Cannabis Companies Get Series B Financing from Privateer Holdings


NEW YORK (MainStreet) — Similar to, is an online portal providing information for about 750 cannabis strains and where to find the nearby medical dispensaries that sell them. With filters, the website narrows down the effects a particular strain has on patient's symptoms and ailments. Leafly had 180,000 visits per month and no revenue before it was acquired by Privateer Holdings in 2011, but just last month, more than 3.5 million people visited the popular portal and its mobile apps.

"We used four different components to purchase Leafly, including a small out-of-pocket cash payment upfront, employment contracts, options and a revenue earn out for the founders," said Michael Blue, CFO of Privateer Holdings. "That's how we pay for most of our acquisitions."

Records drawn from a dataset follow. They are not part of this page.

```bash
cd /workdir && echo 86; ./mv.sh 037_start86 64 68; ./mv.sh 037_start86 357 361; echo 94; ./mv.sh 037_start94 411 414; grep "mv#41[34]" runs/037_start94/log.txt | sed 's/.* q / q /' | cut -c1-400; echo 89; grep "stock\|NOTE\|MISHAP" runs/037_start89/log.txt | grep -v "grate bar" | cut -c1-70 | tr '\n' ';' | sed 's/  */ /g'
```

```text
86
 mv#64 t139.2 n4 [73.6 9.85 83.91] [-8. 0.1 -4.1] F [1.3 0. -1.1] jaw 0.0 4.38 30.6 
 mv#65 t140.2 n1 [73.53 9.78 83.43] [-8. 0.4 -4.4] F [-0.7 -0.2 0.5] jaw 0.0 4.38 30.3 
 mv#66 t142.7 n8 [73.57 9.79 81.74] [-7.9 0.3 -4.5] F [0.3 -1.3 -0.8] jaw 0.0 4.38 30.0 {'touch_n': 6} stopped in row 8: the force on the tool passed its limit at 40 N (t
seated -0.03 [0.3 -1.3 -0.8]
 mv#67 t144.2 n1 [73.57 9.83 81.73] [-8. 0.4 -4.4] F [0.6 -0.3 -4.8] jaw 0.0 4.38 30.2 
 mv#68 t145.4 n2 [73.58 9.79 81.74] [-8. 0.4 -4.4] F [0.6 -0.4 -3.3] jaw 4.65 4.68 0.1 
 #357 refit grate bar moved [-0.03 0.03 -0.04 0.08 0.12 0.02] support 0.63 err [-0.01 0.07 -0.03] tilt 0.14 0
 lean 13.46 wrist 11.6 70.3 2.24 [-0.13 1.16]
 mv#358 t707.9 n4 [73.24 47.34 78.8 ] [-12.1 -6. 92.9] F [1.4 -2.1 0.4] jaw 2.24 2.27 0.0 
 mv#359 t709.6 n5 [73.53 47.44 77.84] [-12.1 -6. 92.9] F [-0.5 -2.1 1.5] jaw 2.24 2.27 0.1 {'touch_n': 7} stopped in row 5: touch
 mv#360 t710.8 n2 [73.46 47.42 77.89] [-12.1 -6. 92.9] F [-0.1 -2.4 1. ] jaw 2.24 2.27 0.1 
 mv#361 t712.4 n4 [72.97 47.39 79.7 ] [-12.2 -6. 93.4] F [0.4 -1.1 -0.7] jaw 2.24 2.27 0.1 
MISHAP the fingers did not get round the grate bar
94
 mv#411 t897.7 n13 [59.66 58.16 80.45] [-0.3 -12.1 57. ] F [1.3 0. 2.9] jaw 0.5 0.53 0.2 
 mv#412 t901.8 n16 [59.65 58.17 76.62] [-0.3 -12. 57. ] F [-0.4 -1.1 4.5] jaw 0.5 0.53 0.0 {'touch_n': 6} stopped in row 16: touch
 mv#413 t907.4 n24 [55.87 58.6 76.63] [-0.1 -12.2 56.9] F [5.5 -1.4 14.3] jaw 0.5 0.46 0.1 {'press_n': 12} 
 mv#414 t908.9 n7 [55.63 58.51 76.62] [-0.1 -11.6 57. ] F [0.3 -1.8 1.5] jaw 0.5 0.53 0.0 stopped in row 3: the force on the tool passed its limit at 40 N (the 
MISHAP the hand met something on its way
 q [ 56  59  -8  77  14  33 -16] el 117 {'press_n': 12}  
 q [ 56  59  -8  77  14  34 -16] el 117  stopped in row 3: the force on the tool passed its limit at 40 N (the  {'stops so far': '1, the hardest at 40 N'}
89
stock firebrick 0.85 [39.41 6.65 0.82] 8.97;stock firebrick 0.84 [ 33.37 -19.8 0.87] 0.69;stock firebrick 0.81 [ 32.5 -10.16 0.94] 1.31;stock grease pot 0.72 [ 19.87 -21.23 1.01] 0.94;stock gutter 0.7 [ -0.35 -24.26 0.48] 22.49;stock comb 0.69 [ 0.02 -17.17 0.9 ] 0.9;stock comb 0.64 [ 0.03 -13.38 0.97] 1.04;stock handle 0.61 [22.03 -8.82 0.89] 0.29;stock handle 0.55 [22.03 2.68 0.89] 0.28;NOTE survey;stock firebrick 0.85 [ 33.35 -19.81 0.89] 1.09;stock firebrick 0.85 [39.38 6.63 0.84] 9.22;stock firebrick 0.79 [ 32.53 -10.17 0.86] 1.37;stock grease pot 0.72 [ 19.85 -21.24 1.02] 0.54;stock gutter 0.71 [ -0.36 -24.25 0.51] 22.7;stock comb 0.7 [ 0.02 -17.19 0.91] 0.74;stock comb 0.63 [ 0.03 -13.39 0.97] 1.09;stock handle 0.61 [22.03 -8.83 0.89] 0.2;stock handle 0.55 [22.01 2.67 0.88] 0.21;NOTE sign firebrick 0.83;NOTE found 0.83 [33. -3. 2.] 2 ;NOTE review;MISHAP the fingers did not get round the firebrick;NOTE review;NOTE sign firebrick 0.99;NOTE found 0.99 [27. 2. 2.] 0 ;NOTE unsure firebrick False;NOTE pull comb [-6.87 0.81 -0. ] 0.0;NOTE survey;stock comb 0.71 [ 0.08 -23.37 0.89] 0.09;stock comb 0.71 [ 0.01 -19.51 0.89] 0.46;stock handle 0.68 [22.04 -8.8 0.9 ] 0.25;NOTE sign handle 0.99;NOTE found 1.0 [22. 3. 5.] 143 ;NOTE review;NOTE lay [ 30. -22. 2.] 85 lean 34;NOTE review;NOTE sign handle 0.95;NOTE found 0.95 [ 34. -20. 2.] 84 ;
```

Privateer CEO Brendan Kennedy founded Privateer Holdings in 2011 with Blue and their long-time friend Christian Groh who serves as chief operating officer. Privateer's three founders bring backgrounds in investment banking, private equity and operations.

"Our investors include ranchers in Texas, farmers in Kansas and finance professionals in New York," Kennedy said.

The firm raised $7 million in Series A capital last year with 40 to 50 investors and is officially launching Series B financing to raise $50 million in May or June of this year.

"We do not have institutional, venture capital or private equity fund investors although we are beginning to get calls from these groups for our Series B round," Blue told MainStreet.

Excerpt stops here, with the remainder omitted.